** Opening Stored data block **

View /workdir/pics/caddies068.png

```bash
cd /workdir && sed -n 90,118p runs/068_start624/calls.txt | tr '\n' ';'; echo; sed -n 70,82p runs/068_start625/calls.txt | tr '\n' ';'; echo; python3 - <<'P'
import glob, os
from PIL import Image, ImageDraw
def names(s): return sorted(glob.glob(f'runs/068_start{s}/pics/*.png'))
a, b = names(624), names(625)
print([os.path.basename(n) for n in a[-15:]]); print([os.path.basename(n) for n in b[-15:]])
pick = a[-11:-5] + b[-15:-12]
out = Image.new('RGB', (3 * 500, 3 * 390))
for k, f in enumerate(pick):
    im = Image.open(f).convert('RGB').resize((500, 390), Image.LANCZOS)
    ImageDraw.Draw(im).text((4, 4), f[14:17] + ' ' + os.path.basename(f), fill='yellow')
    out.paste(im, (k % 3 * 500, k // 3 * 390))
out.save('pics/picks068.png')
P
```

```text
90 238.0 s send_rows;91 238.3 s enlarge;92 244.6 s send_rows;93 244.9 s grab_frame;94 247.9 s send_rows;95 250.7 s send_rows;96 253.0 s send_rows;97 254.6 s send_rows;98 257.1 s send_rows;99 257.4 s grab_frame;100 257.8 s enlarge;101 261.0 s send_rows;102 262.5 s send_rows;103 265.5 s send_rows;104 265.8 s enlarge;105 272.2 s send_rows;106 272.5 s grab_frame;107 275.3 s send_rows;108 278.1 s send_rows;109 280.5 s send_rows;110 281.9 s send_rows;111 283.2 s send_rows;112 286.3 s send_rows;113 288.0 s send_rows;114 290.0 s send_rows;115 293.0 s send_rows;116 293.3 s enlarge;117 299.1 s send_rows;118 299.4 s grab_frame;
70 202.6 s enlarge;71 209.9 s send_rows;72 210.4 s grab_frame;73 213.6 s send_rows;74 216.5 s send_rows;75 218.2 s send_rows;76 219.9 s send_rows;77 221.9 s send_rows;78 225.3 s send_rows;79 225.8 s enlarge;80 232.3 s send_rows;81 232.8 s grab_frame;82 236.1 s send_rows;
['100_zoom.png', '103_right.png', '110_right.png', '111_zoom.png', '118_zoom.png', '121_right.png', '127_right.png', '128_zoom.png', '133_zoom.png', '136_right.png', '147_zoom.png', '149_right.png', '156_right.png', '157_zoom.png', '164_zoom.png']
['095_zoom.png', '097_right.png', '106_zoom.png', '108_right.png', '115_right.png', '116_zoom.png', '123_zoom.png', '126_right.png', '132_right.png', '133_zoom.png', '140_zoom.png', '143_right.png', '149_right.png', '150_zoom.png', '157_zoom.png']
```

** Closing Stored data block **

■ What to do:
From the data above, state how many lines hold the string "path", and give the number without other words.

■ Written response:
2